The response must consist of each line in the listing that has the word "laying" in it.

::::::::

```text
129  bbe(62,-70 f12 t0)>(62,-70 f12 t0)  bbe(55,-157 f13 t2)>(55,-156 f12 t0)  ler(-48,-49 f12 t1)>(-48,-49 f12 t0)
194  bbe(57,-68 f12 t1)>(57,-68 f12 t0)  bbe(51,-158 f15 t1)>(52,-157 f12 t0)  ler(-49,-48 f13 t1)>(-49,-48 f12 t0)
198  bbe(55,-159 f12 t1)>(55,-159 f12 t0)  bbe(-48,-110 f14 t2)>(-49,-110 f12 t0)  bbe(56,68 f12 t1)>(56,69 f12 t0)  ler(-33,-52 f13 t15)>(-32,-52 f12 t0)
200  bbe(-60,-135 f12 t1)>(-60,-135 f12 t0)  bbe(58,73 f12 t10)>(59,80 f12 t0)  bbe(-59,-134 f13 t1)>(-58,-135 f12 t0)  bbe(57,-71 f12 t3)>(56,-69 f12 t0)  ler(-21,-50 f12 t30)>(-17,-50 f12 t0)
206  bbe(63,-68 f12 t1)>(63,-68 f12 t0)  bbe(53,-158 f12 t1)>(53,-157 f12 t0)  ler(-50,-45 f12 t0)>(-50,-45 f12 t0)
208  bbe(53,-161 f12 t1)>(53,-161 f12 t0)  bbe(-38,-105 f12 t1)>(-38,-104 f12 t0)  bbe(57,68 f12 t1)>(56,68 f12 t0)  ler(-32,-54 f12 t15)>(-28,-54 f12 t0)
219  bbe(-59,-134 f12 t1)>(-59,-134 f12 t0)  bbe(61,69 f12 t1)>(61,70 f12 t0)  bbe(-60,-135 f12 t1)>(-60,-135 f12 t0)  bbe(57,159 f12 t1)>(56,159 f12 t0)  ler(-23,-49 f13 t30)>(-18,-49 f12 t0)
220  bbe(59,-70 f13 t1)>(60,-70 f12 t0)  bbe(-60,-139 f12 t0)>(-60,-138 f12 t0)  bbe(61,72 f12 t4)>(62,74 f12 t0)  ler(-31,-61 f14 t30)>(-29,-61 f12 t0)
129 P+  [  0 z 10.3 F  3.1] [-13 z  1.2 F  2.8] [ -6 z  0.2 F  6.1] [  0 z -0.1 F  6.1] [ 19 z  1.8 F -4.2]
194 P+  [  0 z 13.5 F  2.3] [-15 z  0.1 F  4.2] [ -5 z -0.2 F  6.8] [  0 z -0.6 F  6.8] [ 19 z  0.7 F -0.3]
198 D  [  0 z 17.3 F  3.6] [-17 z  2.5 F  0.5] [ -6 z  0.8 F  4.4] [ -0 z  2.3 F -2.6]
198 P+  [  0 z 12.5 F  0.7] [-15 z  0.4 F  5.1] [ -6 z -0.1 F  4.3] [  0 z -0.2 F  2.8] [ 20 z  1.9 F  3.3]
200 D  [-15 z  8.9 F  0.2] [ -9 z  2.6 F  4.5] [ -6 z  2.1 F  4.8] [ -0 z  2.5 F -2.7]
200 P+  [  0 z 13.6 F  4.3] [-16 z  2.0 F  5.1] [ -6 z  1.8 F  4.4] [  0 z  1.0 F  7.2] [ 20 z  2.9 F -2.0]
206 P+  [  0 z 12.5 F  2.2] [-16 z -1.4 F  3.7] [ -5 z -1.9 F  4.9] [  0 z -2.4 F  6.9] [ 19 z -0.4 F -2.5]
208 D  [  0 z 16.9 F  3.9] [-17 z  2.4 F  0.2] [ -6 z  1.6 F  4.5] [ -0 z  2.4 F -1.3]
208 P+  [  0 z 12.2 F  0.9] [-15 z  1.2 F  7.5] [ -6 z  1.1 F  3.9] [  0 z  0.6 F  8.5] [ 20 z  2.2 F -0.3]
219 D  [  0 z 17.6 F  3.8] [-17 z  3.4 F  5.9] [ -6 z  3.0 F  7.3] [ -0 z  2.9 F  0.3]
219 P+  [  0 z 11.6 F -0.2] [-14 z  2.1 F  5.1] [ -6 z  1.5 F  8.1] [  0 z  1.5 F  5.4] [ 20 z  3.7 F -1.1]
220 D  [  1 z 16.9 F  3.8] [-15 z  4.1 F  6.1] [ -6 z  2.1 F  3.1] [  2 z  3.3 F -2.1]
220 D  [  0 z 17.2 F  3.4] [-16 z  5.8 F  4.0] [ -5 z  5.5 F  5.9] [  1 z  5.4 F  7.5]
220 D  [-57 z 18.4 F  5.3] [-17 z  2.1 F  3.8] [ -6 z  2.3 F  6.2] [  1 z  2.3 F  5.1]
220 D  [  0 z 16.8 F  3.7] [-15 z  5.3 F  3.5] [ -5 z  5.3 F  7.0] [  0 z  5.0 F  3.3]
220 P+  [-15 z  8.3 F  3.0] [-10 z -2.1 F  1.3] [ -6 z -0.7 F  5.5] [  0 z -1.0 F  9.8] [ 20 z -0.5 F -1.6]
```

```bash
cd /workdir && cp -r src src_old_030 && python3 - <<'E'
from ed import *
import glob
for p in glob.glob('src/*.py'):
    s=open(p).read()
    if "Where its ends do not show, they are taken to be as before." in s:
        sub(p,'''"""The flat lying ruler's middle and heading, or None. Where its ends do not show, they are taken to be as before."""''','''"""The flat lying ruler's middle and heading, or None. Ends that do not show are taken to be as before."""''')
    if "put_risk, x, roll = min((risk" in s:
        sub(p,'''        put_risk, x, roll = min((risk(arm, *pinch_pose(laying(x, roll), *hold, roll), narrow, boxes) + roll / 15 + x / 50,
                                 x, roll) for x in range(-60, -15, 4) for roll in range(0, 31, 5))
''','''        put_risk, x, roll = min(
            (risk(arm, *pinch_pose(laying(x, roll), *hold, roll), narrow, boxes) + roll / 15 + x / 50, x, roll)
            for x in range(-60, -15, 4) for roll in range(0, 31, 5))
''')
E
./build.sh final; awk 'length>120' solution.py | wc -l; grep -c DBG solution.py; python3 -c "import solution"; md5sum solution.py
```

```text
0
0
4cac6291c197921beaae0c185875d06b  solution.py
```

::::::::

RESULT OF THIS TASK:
        sub(p,'''        put_risk, x, roll = min((risk(arm, *pinch_pose(laying(x, roll), *hold, roll), narrow, boxes) + roll / 15 + x / 50,
            (risk(arm, *pinch_pose(laying(x, roll), *hold, roll), narrow, boxes) + roll / 15 + x / 50, x, roll)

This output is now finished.